According to the World Bank and the World Health Organization, at least half the world’s population can’t access essential health services.
Nearly 100 million people worldwide are being pushed into extreme poverty by the costs of health care, meaning that after paying for vital health services, procedures, and medication, they have less than $1.90 a day to live on.
A lack of access to quality, affordable health care isn’t just a problem in developing countries or countries with a high poverty rate, it’s an issue that people around the world — from the United States to Chad to China — are dealing with.
But a world in which adequate and affordable health services are available to all is not impossible. In fact, in countries working to achieve universal health coverage (UHC), the dream of health care for all is already within sight.
Every United Nations Member State has committed to achieving UHC by 2030 as part of the Sustainable Development Goals, but not all have started taking the steps necessary to make health care services accessible and affordable within the next 12 years.
Perhaps the greatest obstacle on the path to establishing UHC is a lack of political will — but where there’s a will, there’s a way.
Since 2000, dozens of countries, including Canada, Saudi Arabia, Rwanda, Cuba, Indonesia, and Kenya, have begun to implement reforms to establish UHC. The reform initiatives of countries like Rwanda and Indonesia are proof that countries don’t have to be wealthy to provide affordable health care coverage.
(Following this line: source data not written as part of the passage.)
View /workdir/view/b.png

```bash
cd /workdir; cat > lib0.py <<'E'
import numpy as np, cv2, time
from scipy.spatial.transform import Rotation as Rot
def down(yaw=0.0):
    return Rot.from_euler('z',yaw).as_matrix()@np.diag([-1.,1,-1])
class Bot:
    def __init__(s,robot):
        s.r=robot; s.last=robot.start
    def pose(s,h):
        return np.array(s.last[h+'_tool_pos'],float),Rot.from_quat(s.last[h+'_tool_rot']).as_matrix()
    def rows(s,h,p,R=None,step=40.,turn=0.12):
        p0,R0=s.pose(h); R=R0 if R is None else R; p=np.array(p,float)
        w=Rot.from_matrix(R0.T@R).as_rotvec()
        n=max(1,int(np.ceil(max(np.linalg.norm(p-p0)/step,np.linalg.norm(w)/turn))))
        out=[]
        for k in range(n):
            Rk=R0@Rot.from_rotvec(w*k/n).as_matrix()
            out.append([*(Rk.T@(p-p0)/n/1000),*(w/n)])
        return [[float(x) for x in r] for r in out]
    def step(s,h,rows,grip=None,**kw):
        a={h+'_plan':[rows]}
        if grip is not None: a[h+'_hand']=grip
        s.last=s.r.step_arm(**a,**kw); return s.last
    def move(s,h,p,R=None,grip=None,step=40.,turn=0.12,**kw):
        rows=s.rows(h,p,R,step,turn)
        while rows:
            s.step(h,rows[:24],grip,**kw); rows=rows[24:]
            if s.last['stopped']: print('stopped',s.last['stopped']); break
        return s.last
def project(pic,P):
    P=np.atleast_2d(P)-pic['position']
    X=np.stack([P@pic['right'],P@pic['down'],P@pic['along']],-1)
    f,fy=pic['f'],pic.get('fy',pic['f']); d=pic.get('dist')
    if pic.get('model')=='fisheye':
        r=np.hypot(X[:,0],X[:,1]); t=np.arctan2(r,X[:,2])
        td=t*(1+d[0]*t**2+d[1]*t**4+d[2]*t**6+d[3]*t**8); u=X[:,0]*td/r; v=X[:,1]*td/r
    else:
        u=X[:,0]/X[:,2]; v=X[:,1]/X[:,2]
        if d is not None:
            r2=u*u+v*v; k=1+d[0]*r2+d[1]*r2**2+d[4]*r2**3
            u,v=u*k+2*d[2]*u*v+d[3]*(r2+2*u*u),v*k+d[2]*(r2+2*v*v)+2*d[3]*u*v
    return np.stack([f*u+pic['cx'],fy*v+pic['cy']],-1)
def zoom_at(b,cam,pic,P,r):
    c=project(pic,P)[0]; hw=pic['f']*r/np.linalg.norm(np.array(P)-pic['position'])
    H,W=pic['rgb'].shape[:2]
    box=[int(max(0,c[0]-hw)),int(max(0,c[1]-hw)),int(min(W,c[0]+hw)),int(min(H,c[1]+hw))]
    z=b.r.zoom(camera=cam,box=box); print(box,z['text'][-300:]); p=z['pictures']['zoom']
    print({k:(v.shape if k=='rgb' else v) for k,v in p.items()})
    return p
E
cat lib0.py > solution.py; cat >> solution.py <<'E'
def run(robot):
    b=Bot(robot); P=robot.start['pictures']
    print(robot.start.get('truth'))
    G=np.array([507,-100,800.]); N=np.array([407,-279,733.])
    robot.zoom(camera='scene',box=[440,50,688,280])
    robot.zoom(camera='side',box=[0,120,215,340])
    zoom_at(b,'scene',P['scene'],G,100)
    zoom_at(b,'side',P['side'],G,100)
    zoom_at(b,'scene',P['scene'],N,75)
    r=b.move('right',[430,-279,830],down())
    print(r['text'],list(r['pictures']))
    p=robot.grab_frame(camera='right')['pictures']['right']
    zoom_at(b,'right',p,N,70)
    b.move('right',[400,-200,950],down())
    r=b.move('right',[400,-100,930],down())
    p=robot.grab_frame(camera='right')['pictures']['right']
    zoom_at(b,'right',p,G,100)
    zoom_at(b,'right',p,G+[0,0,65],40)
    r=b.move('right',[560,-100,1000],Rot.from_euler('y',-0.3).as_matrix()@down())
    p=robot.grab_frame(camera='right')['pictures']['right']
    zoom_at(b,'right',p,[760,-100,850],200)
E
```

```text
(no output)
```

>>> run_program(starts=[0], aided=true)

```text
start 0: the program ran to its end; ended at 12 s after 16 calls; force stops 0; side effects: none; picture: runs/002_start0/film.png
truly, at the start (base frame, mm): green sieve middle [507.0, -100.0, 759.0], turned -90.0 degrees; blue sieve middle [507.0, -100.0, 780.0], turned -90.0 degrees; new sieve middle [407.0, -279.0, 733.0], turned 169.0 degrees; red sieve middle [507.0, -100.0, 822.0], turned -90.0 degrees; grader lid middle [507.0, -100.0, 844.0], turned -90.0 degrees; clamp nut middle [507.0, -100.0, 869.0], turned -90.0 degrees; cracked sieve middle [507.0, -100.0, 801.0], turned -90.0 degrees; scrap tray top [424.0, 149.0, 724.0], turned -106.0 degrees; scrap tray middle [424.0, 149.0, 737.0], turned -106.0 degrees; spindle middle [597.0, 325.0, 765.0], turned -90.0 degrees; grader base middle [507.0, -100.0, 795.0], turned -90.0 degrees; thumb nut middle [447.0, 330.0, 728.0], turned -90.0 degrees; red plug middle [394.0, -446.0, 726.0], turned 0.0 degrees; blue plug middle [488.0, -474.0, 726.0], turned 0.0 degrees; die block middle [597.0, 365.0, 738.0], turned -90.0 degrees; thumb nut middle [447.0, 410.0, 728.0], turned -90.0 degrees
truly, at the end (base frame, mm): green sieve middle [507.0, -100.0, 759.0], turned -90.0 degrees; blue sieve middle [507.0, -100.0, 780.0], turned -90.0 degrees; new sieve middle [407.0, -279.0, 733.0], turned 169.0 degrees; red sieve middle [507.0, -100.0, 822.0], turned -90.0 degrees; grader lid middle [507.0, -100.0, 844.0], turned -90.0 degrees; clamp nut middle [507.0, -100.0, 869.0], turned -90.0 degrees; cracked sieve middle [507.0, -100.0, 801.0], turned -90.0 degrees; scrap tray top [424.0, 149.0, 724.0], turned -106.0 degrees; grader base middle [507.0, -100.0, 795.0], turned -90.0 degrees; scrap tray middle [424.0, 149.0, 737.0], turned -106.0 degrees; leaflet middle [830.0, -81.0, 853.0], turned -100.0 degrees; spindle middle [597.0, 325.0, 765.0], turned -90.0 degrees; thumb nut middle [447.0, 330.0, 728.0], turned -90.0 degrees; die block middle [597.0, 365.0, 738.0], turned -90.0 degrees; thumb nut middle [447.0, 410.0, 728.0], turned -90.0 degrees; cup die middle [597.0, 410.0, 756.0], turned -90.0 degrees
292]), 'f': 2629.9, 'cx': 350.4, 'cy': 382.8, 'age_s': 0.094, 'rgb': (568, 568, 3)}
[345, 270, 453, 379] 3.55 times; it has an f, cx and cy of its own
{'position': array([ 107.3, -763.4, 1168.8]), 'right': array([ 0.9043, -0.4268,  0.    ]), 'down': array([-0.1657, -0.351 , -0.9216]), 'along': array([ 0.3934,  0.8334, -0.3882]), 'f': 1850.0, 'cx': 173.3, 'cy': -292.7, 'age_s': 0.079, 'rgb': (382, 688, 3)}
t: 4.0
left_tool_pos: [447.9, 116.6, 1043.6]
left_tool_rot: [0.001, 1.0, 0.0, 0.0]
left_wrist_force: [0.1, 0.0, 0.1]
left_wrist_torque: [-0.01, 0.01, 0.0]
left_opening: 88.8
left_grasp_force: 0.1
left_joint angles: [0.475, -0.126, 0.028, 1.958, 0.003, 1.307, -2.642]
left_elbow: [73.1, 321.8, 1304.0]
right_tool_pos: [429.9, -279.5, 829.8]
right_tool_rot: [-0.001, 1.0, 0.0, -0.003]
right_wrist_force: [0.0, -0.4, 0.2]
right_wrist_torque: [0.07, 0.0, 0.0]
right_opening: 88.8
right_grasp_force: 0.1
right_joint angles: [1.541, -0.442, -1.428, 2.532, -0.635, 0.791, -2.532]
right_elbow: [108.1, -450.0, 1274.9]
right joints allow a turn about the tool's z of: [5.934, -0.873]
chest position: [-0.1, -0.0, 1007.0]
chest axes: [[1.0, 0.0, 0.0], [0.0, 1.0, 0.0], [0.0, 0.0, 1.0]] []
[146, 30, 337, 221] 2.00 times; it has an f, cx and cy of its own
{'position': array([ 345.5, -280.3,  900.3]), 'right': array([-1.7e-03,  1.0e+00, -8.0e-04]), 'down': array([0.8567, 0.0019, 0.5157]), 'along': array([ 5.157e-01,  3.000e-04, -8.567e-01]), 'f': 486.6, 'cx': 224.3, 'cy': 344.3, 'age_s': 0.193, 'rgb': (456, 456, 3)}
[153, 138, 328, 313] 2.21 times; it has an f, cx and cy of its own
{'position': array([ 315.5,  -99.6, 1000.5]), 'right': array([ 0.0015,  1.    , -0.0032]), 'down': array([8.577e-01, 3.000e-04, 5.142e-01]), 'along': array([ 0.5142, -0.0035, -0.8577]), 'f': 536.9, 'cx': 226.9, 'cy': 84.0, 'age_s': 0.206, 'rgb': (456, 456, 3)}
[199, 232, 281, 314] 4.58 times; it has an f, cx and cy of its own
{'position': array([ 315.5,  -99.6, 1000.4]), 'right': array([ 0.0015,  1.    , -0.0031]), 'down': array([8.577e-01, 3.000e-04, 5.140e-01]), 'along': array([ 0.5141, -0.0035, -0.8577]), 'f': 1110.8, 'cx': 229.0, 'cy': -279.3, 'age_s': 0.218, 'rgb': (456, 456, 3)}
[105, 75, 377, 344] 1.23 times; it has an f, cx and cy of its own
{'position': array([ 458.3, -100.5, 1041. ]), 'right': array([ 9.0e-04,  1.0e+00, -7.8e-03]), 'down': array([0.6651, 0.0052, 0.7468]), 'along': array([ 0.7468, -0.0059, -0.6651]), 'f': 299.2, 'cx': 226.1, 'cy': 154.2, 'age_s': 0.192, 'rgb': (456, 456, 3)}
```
In addition to overcoming a lack of political will, there are several other major barriers that countries hoping to achieve UHC by 2030 must tackle. These include a lack of trained health care workers, vaccines, medication, equipment, and infrastructure.
In some countries, a lack of infrastructure means that people are forced to travel long distances, which can be costly and, at times, dangerous to reach health care services and facilities. This not only means individuals may be discouraged from getting preventative treatment like vaccines, but also means they will wait until their lives hang in the balance to seek medical attention. A lack of vaccines and medication means that even when they are willing and able to seek care, treatment may not be available or affordable, or there may not be skilled workers to provide care.
In the past 16 years, Rwanda, nicknamed “the land of a thousand hills,” has managed to provide health care coverage to about 90% of its population, despite its low-income economy. It managed to do so by passing policies that direct the use of tax revenue and foreign aid to cover health care costs and asking its citizens to pay voluntary premiums scaled by income, the New York Times reported.
But addressing the lack of skilled health care workers requires a different kind of approach.
About 830 women around the world die every day from pregnancy and childbirth complications, largely due to a lack of skilled health care workers and midwives, particularly in developing countries. In many countries, there simply aren’t enough young people pursuing careers in health to build the next generation of workers.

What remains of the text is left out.